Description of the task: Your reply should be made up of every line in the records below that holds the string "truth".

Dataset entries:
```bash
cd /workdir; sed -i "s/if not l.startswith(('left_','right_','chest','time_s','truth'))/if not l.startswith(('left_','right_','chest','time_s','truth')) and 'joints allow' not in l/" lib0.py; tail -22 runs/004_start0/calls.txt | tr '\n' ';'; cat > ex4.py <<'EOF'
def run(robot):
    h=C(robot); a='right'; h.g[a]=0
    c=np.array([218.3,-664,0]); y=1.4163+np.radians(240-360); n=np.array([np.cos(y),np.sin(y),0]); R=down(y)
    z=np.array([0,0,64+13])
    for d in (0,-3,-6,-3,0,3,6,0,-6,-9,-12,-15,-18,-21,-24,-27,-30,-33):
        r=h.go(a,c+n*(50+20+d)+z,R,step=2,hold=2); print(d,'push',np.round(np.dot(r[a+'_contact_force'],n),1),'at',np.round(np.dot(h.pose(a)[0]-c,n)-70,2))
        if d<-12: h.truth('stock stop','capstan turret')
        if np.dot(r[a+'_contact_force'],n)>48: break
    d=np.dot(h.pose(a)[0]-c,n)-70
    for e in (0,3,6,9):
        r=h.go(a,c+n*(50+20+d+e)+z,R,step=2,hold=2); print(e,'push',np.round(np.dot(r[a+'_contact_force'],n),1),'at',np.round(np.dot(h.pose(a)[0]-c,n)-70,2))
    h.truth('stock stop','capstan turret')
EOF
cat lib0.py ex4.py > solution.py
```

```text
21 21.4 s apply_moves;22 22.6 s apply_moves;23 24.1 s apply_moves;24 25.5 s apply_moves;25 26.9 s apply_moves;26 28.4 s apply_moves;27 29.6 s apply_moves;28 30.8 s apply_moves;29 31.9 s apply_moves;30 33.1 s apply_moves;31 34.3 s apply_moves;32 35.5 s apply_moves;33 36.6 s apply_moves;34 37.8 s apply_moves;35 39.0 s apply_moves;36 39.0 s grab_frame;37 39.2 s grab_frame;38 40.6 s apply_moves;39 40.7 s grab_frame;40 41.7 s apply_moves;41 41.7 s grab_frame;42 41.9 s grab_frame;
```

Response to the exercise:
cd /workdir; sed -i "s/if not l.startswith(('left_','right_','chest','time_s','truth'))/if not l.startswith(('left_','right_','chest','time_s','truth')) and 'joints allow' not in l/" lib0.py; tail -22 runs/004_start0/calls.txt | tr '\n' ';'; cat > ex4.py <<'EOF'
        if d<-12: h.truth('stock stop','capstan turret')
    h.truth('stock stop','capstan turret')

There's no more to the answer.